Goddamnit; stop being a prick.

KillHour
Oct 28, 2007


VitalSigns posted:

Asking him to define the basis of his argument is being a prick?

VitalSigns posted:

But you deserve that, not like those welfare queens having more kids to get more of my money and using abortion as birth control because they're sluuuuuuts :bahgawd:

Being sarcastic and condescending is being a prick. And yes, poking holes in the structure of someone's argument is how you deface them on a live television debate. This is not a live television debate. You're not going to impress anyone by making My Lil Parachute feel attacked.

Ytlaya posted:

Let me give an analogy explaining why it's impossible to be morally rich.

Imagine that there's a race between 100 people where the top 5 people are given a reward of millions of dollars. 25 of those people are sick or injured to begin with. Can you really say that the winners deserved to win when many of the competitors were handicapped to begin with? To make the analogy even more like reality, imagine that many of the people who don't win will live in poverty, so there's a great consequence to ending up in the bottom quintile(s).

Would it not be greatly immoral for the winners to choose to keep the great majority of their earnings? After all, the competition wasn't fair to begin with and many of their fellow competitors are living in poverty while they enjoy the benefits of their great wealth. And this analogy is actually overly generous in that it assumes that the competition itself is relatively fair.
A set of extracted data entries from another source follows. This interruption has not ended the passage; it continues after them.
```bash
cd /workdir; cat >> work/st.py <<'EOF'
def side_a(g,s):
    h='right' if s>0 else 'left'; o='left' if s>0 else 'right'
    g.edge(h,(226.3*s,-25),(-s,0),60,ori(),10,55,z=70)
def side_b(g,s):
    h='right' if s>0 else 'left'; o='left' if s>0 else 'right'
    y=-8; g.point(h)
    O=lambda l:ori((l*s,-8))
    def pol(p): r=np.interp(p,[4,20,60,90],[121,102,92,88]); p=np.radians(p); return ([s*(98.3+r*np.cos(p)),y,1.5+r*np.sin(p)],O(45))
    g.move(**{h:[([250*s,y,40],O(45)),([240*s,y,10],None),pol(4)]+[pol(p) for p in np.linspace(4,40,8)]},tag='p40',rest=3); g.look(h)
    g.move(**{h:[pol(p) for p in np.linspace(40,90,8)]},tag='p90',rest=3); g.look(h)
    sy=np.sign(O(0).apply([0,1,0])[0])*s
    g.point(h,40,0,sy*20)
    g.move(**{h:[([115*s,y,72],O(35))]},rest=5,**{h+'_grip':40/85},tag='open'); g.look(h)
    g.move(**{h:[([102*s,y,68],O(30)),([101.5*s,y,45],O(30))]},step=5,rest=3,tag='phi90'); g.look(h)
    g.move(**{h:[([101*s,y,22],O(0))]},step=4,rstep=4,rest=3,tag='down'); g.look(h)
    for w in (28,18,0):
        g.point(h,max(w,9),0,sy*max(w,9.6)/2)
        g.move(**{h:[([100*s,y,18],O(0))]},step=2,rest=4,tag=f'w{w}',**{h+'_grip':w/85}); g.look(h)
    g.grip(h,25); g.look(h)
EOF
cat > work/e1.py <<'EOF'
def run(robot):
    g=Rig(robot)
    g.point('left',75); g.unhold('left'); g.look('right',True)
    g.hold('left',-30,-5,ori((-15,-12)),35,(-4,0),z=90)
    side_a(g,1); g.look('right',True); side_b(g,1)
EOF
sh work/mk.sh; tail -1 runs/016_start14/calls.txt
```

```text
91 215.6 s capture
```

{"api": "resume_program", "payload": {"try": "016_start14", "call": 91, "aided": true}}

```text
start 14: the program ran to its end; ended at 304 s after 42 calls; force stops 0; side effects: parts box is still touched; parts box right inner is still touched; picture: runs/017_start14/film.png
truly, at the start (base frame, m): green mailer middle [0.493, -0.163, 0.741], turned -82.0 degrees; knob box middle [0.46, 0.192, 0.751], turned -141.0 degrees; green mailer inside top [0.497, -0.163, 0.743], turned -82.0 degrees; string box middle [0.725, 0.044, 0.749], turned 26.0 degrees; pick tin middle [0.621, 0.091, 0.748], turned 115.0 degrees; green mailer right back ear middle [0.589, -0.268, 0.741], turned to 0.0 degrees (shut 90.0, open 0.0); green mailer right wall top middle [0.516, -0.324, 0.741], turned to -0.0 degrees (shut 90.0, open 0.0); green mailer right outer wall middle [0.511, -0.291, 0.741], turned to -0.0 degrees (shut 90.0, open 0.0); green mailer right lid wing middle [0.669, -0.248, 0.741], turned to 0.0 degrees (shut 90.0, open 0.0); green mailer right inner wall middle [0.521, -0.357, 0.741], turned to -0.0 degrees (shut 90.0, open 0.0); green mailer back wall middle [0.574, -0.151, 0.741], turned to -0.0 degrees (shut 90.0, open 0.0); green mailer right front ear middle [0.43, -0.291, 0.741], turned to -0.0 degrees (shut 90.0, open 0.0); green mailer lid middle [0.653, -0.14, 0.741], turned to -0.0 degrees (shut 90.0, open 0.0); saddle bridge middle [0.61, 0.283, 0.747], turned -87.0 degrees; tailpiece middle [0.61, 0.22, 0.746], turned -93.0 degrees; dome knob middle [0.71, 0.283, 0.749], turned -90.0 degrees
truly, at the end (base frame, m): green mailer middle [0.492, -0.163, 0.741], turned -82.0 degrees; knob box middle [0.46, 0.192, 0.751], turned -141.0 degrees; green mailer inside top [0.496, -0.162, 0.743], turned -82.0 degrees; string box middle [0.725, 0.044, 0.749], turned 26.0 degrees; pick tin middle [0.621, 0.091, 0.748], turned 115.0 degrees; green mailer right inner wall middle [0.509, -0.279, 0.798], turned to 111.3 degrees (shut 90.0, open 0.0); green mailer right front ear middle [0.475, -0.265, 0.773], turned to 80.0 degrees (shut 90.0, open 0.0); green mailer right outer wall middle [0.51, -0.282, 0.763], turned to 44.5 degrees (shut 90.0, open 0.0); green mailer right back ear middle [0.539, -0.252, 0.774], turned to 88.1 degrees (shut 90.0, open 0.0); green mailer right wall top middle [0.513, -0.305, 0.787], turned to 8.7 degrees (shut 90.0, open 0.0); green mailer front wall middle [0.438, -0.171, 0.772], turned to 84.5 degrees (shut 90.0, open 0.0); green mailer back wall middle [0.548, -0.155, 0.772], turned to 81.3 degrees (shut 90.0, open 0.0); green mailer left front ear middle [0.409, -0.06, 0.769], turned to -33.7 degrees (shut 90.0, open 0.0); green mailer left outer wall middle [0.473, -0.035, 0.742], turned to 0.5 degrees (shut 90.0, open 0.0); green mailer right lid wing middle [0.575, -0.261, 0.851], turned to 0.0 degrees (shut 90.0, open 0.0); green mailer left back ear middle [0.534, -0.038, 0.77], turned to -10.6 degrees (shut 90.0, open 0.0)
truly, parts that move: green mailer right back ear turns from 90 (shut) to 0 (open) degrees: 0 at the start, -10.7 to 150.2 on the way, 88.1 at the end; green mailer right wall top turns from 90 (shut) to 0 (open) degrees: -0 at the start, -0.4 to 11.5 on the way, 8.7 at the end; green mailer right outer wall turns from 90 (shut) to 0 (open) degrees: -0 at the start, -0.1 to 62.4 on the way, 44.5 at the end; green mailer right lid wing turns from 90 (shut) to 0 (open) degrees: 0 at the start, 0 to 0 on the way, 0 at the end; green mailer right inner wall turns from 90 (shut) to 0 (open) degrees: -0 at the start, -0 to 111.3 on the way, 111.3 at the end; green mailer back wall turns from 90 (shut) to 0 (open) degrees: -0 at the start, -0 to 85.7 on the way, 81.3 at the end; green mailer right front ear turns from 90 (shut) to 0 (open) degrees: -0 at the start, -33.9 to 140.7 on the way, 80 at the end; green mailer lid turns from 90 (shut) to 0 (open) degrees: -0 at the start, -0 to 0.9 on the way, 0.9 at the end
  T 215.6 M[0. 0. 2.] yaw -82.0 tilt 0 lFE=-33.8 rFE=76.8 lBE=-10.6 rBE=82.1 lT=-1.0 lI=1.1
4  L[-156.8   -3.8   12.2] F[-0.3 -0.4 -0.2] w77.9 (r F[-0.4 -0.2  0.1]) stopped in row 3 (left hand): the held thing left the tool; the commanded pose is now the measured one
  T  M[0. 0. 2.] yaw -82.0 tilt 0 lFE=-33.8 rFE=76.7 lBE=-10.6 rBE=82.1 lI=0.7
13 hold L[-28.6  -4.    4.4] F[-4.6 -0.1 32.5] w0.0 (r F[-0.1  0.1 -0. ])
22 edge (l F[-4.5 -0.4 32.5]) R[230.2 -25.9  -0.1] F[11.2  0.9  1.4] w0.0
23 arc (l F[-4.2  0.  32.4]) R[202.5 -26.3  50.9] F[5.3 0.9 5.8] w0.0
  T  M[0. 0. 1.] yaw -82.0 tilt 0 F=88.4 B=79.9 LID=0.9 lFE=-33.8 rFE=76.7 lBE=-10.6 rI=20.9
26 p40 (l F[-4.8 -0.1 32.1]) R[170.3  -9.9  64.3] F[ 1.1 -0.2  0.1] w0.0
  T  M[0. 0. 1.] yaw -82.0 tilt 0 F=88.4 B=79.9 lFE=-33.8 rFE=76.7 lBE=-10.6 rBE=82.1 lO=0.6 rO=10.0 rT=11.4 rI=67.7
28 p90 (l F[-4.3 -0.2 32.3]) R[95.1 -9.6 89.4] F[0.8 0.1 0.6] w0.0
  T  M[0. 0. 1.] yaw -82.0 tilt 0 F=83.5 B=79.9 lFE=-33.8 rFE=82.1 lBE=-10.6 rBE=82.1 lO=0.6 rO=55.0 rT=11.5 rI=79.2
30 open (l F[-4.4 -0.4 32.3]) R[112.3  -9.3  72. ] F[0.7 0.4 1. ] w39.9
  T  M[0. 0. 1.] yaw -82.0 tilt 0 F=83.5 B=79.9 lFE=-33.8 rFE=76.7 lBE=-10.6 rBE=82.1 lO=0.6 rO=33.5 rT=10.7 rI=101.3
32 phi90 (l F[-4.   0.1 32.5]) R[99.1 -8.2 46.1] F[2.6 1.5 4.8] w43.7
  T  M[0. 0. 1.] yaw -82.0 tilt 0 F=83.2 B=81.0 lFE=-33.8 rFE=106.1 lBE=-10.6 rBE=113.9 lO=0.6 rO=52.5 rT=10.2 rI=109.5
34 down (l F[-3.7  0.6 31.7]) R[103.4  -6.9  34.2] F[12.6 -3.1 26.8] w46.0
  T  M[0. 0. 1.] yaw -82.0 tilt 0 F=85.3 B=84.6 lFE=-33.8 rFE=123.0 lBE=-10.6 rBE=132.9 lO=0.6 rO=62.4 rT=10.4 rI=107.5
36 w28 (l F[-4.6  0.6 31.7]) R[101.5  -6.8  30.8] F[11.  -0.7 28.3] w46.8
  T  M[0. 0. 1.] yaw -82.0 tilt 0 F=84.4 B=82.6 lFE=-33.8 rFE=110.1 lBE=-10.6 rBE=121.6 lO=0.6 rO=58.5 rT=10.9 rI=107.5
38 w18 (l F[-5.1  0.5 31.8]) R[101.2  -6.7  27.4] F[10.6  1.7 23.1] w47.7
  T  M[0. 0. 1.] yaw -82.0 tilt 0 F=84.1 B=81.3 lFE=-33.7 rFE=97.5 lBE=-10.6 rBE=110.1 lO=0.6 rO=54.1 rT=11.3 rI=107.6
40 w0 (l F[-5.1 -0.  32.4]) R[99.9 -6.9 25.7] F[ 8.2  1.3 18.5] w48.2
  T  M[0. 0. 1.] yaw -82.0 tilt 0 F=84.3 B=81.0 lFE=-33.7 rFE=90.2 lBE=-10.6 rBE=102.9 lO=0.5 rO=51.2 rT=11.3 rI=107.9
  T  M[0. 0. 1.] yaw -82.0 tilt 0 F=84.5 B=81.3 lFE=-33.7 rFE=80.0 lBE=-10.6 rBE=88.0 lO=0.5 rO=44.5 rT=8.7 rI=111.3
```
So no, it isn't possible to be a moral rich person. There's a sliding scale of immorality depending upon how rich a person is, but every single person who has tens/hundreds of millions of dollars is grossly immoral.

It still comes back to the fact that the more money you have, the more insulated you are from those that don't. In that position, it's easy to feel like you are not responsible for those persons, and moreover to feel like they had every advantage you did. There's a reason that every rich man in the bible was painted as a villain. Being rich while others suffer is, in and of itself, a sin.

Edit: Forgive me for all the bible references. I am not particularly religious, but was raised Catholic and was around a lot of very conservative Protestants very often, so it was often a powerful tool in debates. If nothing else, it shows that these ideas aren't new, but have been around for millennia. Well before the advent of modern capitalism, as we know it.

KillHour fucked around with this message at 18:18 on Dec 17, 2014

KillHour
Oct 28, 2007


wateroverfire posted:

This is thinking I have trouble assimilating. Your food, shelter, entertainment, cars, health related expenses, were all paid for by your parents (presumably). They paid taxes to help pay for your education. That stuff didn't just get showered on you because of where you grew up and who you were born to. You had advantages because your parents were willing to work hard to provide them to you. It's not immoral that you have access to those things but it is kind of telling that you don't seem to appreciate the sacrifice it took to deliver them.

That upbringing directly led to me getting a good job (that I could not have gotten without such an upbringing), which will then allow me to provide the same things to my kids, providing them better opportunities than if I had been born into poverty. Likewise, my parents didn't just make all that poo poo appear out of thin air because they loved me enough or worked hard enough or bootstrapped enough. It's a self-feeding cycle, and it's why such massive inequality exists in the first place - rich people have rich kids; poor people have poor kids.

wateroverfire posted:

It's not immoral, but is rather naive, to propose that everyone should have those things and btw they will all be paid for by the state forcing someone else to be the rich-ish parent.

I would like to point out that you just argued that some children shouldn't have good food, shelter, education, healthcare or entertainment because their parents aren't rich.

wateroverfire posted:

You as an individual don't get a free 30 cents on every dollar in your paycheck. =( That is not how statistics works. White males in general get paid more though the 30 cent figure is extremely debatable and needs to be conditioned by education, occupation, experience, and other factors.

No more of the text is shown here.